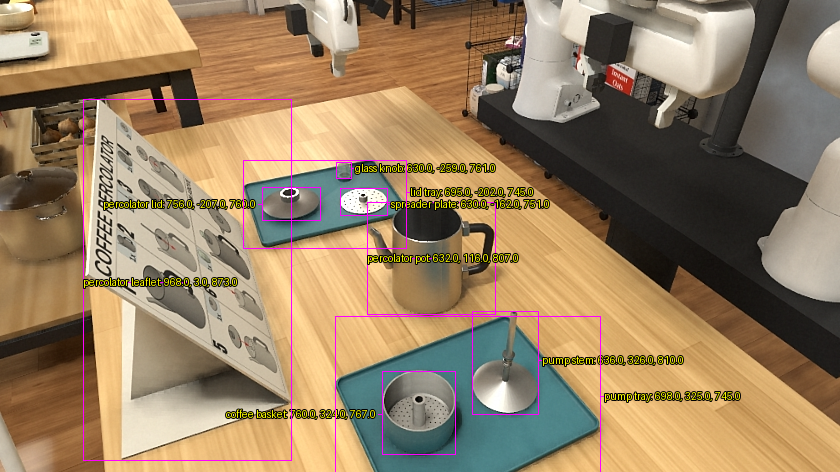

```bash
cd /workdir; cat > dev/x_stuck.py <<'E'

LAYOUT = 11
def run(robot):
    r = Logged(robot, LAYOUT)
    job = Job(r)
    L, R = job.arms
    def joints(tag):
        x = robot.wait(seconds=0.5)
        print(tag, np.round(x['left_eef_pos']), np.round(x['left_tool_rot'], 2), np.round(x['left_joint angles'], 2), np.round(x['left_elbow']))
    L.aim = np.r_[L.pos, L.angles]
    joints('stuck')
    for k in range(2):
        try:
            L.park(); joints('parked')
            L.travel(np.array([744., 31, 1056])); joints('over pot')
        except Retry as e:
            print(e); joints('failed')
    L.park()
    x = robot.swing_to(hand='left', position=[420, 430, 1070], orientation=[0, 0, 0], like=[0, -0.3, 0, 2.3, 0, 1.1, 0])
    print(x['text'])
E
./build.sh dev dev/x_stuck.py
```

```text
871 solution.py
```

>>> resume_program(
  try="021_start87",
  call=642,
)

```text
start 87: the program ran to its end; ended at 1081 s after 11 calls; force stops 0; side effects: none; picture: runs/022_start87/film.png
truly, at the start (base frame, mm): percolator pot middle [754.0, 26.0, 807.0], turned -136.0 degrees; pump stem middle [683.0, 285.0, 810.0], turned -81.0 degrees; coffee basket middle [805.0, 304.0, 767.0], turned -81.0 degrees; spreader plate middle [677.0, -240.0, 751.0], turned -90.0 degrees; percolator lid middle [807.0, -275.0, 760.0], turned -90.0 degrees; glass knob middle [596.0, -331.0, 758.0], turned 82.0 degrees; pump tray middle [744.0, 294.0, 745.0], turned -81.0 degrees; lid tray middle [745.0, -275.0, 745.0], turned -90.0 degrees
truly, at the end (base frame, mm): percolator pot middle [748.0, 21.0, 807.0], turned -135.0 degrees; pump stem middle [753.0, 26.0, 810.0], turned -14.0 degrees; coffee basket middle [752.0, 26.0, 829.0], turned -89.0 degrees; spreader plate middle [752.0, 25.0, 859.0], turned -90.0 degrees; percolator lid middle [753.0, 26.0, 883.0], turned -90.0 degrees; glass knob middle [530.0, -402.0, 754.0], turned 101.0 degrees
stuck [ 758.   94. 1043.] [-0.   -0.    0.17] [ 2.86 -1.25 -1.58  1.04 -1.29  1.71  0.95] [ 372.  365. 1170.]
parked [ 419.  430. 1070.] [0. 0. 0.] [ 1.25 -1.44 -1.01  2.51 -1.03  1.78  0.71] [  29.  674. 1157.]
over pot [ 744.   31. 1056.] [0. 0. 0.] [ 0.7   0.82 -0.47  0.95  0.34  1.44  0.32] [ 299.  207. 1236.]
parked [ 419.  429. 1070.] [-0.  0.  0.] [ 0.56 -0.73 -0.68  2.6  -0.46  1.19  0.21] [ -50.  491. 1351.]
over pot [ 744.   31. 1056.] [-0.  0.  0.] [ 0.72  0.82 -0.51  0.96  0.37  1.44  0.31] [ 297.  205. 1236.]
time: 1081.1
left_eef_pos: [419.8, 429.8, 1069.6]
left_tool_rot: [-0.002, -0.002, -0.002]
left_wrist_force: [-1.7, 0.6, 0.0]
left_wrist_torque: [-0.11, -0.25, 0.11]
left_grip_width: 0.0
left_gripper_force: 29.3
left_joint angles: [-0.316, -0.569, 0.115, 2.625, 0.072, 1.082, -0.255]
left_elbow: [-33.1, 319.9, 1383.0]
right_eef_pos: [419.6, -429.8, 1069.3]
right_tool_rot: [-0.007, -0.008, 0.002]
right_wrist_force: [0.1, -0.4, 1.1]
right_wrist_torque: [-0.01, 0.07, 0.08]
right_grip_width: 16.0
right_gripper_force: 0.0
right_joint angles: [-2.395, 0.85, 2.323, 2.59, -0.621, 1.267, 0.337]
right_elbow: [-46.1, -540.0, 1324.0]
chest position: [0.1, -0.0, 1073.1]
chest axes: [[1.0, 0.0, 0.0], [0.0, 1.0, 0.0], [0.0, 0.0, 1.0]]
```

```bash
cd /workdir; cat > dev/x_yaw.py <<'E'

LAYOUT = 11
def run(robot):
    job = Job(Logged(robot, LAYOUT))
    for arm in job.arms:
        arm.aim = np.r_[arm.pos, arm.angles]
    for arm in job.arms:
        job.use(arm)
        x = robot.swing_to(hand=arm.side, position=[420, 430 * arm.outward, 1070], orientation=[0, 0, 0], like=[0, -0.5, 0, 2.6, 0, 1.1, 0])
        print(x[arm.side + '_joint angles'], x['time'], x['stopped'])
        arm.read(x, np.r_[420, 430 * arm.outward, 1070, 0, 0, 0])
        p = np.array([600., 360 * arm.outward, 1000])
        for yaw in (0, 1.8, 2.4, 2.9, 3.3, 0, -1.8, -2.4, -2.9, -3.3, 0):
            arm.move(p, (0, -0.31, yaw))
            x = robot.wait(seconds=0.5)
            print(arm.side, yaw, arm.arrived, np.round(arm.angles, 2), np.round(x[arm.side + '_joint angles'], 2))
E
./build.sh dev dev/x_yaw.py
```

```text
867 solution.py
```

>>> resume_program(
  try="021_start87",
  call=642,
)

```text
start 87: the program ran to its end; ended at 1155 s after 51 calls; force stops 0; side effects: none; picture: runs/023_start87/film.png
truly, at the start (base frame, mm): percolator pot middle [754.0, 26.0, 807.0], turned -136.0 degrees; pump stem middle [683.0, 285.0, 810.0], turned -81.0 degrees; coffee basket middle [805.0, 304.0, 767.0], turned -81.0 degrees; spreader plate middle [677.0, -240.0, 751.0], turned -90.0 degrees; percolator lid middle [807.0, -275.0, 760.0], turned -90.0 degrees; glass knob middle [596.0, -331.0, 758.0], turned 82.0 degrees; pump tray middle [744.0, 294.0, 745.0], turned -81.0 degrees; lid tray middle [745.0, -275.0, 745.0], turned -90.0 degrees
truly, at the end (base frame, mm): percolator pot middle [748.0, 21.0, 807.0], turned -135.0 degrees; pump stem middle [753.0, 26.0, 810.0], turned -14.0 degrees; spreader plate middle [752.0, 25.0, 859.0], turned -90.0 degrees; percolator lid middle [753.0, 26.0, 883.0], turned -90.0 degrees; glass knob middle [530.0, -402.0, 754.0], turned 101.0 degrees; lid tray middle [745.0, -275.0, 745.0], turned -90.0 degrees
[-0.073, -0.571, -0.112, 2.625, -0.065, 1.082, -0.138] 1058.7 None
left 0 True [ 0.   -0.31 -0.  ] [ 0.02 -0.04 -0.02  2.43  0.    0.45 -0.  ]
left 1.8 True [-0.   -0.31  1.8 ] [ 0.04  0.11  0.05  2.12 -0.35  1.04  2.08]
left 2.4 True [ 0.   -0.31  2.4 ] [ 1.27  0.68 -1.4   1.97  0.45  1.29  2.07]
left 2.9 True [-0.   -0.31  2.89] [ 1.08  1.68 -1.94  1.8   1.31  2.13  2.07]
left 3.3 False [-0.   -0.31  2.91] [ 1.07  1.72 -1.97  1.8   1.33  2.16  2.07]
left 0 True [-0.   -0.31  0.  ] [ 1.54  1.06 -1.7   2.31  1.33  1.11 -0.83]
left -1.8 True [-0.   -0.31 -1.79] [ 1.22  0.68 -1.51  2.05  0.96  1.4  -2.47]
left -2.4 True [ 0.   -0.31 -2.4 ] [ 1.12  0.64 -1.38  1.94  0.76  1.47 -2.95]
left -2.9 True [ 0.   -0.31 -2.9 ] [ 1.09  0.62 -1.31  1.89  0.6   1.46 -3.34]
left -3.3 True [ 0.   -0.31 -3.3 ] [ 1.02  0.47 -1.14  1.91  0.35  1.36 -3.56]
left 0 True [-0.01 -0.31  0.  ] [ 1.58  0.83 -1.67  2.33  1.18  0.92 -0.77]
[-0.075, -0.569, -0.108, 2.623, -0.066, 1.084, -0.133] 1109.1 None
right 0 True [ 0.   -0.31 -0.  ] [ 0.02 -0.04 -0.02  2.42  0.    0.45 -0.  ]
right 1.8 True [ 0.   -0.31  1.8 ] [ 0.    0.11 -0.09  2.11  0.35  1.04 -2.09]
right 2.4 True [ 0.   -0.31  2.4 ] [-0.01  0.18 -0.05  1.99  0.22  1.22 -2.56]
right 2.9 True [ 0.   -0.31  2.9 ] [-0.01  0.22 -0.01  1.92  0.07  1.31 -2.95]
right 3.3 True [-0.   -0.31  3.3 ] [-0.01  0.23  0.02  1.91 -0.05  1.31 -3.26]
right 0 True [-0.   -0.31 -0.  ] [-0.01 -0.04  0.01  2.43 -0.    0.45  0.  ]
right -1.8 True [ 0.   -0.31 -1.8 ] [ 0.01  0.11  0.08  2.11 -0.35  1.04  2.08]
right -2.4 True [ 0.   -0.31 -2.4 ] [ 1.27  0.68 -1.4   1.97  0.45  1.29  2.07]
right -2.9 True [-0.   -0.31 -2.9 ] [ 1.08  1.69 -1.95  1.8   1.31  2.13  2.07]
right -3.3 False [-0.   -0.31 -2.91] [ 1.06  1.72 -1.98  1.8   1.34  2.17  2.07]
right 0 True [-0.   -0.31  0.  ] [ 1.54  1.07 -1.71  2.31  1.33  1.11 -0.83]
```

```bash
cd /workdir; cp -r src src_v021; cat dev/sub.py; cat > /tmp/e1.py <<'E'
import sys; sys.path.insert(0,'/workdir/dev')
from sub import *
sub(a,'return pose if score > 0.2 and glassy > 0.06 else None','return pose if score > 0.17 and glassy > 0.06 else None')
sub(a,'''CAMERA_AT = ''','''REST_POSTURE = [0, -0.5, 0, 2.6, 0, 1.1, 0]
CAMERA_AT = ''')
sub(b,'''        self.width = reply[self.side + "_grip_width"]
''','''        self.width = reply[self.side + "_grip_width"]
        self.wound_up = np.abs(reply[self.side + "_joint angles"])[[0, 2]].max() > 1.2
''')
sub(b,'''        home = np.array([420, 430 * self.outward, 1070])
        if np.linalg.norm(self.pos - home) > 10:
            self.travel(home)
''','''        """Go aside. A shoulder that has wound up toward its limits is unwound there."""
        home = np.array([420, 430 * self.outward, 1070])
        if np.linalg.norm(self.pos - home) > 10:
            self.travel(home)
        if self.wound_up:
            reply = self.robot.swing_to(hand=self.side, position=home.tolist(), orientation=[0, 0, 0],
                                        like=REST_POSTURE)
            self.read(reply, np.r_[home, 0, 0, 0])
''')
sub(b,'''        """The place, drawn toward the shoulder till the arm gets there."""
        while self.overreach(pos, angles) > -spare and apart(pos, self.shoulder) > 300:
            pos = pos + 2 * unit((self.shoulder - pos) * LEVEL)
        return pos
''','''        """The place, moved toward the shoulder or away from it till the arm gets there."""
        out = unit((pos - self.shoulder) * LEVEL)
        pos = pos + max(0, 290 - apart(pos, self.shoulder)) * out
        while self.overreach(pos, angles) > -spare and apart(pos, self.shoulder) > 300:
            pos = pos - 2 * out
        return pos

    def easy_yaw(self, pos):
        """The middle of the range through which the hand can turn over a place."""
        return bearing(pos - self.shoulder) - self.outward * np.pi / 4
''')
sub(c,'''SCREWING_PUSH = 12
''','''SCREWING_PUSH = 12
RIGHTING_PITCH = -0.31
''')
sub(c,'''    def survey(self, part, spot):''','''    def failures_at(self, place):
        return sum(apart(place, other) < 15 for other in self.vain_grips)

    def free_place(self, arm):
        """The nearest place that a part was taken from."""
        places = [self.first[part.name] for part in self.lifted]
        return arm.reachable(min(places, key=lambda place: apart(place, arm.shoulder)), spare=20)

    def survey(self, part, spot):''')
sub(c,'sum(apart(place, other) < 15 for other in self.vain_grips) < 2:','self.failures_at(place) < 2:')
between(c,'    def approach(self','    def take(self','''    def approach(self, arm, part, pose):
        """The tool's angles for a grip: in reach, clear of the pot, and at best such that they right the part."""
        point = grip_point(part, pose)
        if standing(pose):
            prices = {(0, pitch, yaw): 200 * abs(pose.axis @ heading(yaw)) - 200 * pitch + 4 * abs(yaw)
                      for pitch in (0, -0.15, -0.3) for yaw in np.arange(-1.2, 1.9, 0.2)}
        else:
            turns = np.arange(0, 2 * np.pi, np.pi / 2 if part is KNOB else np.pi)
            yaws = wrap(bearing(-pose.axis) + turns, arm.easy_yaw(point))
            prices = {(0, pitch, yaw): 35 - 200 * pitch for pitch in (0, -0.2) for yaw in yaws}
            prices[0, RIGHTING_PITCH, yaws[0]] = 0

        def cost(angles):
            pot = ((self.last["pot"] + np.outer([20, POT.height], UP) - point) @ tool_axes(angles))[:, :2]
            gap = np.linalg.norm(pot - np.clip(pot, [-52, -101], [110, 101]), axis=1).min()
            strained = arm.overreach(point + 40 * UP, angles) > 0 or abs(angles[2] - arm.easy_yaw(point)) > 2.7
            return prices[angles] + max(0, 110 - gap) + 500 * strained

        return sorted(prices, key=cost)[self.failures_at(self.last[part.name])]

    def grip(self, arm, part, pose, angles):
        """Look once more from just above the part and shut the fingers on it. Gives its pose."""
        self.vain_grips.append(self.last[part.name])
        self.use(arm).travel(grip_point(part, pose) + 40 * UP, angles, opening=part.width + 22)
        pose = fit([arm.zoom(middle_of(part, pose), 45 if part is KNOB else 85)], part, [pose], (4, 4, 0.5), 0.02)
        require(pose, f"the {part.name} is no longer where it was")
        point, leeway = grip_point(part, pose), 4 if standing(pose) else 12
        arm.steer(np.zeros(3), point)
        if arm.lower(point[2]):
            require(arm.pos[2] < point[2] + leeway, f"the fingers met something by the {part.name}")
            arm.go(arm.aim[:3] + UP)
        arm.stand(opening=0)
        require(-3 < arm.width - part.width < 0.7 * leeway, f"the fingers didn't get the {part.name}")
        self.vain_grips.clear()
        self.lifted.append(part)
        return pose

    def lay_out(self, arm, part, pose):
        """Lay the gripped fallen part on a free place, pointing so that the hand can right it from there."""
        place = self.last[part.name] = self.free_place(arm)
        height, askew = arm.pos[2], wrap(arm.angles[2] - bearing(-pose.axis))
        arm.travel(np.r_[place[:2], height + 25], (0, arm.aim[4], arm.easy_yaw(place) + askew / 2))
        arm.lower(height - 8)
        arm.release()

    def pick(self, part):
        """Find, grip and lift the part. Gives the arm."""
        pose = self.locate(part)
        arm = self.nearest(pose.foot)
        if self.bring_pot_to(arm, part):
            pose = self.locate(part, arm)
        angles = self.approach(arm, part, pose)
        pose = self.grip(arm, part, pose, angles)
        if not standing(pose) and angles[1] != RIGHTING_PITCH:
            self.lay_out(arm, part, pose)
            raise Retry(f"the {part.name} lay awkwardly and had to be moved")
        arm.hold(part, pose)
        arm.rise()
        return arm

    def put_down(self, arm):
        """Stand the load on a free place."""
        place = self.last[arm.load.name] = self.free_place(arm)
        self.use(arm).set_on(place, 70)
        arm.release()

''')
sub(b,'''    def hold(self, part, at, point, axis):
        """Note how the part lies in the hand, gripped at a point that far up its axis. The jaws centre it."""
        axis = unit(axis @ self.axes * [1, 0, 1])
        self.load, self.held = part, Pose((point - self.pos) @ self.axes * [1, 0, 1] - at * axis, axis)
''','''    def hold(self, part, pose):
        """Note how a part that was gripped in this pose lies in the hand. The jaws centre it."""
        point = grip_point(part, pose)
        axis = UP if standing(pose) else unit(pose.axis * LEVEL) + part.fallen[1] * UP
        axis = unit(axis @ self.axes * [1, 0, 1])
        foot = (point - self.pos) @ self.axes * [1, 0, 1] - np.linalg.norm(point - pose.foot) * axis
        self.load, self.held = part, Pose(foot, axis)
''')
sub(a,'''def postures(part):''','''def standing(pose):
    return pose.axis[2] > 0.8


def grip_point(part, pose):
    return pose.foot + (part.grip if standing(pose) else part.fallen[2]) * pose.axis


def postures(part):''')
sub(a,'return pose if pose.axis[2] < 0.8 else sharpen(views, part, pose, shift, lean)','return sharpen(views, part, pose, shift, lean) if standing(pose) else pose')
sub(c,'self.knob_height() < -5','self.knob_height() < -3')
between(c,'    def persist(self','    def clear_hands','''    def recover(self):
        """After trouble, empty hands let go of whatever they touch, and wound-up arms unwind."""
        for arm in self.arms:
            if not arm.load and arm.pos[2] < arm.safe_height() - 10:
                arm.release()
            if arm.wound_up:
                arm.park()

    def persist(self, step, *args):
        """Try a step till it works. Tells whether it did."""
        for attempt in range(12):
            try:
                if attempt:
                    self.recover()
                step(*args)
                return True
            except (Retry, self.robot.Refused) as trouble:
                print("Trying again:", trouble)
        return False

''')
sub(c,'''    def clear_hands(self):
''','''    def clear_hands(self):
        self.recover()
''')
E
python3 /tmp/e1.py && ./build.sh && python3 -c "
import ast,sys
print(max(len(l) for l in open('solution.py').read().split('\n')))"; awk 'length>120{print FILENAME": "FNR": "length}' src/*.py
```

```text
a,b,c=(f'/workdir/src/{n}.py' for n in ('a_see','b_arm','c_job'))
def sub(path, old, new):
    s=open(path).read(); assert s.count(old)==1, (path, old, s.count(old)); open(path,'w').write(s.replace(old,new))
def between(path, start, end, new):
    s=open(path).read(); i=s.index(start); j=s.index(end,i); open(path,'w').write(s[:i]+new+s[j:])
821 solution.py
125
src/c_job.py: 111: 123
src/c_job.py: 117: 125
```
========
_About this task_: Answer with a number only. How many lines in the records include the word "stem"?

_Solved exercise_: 4